Source: Medical aid fraud on the increase | The Herald November 20, 2017
MEDICAL aid societies are incurring huge losses through fraud, a phenomenon blamed on the lack of specific laws designed to deal with healthcare fraud in the country.
In discussions and presentations at the Healthcare Fraud Indaba in Harare on Thursday it was noted that medical aid societies were incurring huge losses through fraud. There was general agreement among medical aid societies, pharmacists, hospitals, doctors, laboratories, lawyers and other stakeholders on the need to address this problem.
The Healthcare Fraud Indaba, which began on Thursday and continued on Friday, was initiated by the Association of Healthcare Funders of Zimbabwe (AHFoZ). It coincided with International Fraud Awareness Week, which ran from November 12 to 18.
AHFoZ chief executive officer Shylet Sanyanga said AHFoZ had decided to host the event as a way of engaging various stakeholders to fight healthcare fraud, which, she said, had escalated.
“We realised that we cannot fight fraud alone. Therefore we have taken the lead in bringing key stakeholders on board,” she said.
She said the fact that the indaba coincided with the International Fraud Awareness Week, showed that fraud, including healthcare fraud, was not a Zimbabwe problem alone but an international problem.
In a presentation on the role and needs of key stakeholders in fighting fraud, waste and abuse, Dr Tinashe Magumise, AHFoZ risk management committee convener, said the key stakeholders in fighting healthcare fraud were medical aid society members, service providers, employees, healthcare funders, auditors, investigators and legislators, with the first three being instrumental in both instigating and fighting fraud.
One of the challenges in fighting healthcare fraud in Zimbabwe, he said, was the absence of specific laws on healthcare fraud. In some other countries, he said, there was legislation dealing specifically with healthcare fraud.

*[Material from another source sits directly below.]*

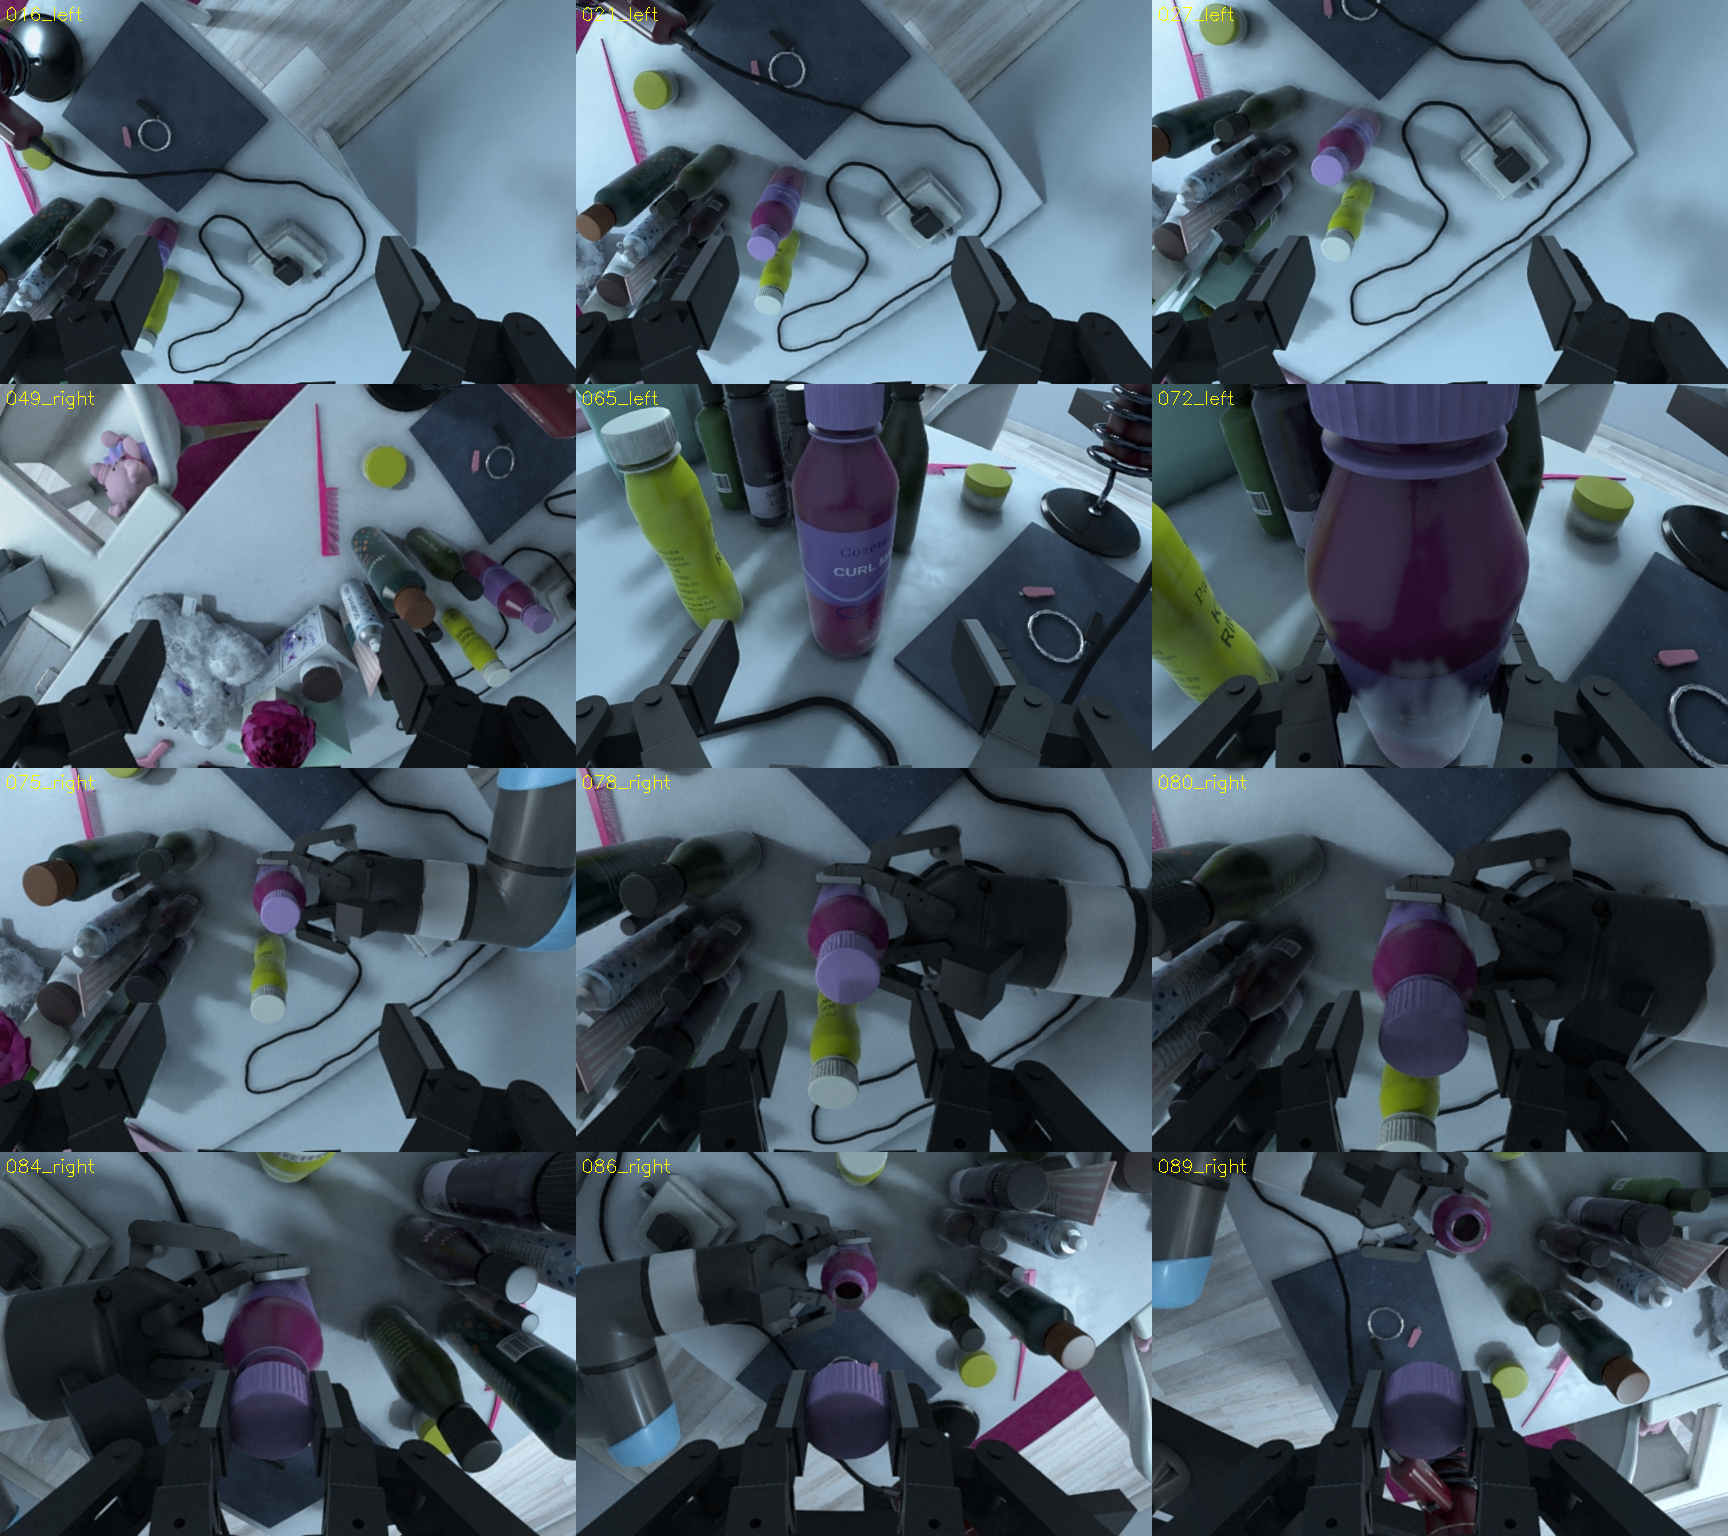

There was also a fragmented approach to healthcare fraud, where one funder did one thing and another did something else.
He went on to lament the lack of cooperation on the part of regulatory and professional bodies, which made the process of filing a complaint cumbersome.
Inadequate skills in fighting fraud as well as primitive systems in use by healthcare funders were also cited as obstacles to fighting healthcare fraud. Another factor, he said, was the absence of ICD10 coding, which helps to detect fraud.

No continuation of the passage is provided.